I haven't seen RH3, but I did enjoy the first two installments and will probably get around to this one eventually. One thing Heather mentions concerning RH3 is the lack of chemistry between Tucker and Chan, and I have to agree that they have never seemed to register with each other in any typically buddy-movie way.
Yet I find that to be part of the films' appeal. It's Tucker and Chan's unabashed clash of personality and culture, and that they find only the barest hints of common ground at the best of times, that propels the nonsense they find themselves embroiled in. Have they, and the filmmakers, discovered the virtues of anti-chemistry? That these are not good movies, and yet deliver a pretty good time, strongly suggests they have.
I once worked in a large hospital, and was terribly amused by the frequent pages for "Dr. Bonebrake." Imagine my disappointment when I found it was just one of many public address codes used there for various "sensitive" matters.
Since "Women's" Gymnastics in the Olympics has been dominated by 12-to-14-year-olds for the past several decades, I don't see what the fuss is about. If the IOC says these kewpies are women, why should the fashion industry quibble?
While it would be a shame to have to wait a while yet to see Daniel Craig back in action as 007, I don't find myself in any particular distress over delays in the arrival of the next Terminator installment or the pre-Lord of the Rings adventures of Bilbo Baggins. We could all use the breather, frankly.
So…does this mean that the Men In Black have lost their most reliable source of information on the movement and activities of visiting extraterrestrials?
We in the West have, in recent years, seen plenty of reason to be cautious about insults, plain or obscure, to Islam. We know, beyond question, that there is a large reactionary element in the Muslim world, and that some factions of this will go to horrific extremes to make their displeasure known.

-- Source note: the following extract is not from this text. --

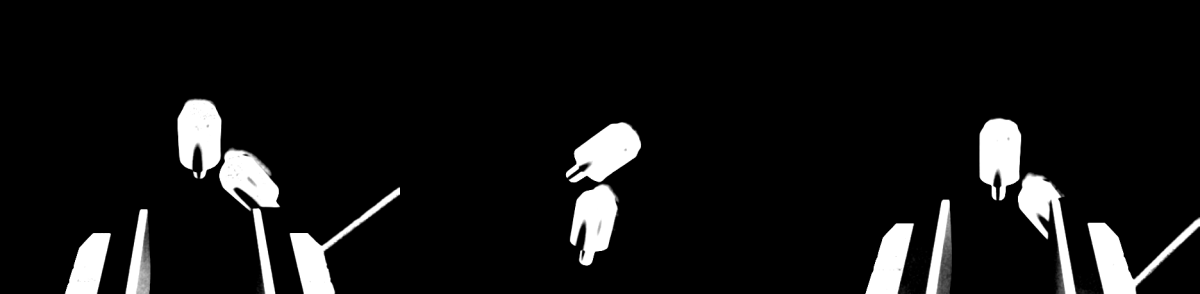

Will these Opus strips been seen by one or more of these factions as justification for an extreme reaction? Those of us in the West seem, at present, very ill-equipped to evaluate such things with any confidence. Is Breathed deliberately yelling "Fire!" in a crowded theater, or making valid points that even an extremist will take for what they are?
When I and my soon-to-be (and very much still) wife moved to our town twenty years ago, we had two twin theatres within walking distance. Both are gone now (one's even been turned into, of all things, the local Social Security office), and the nearest theatre requires a short car trip. This is hardly a tragedy, but it, along with our recent purchase of a 42-inch plasma TV, has pretty much taken us out of the theatre-going crowd.
Unless a GMBR could address the issue of the state of the roads here, improvements of which have not begun to keep pace with the calamitous increase in traffic over the past two decades, it wouldn't begin to entice us back to the multiplex.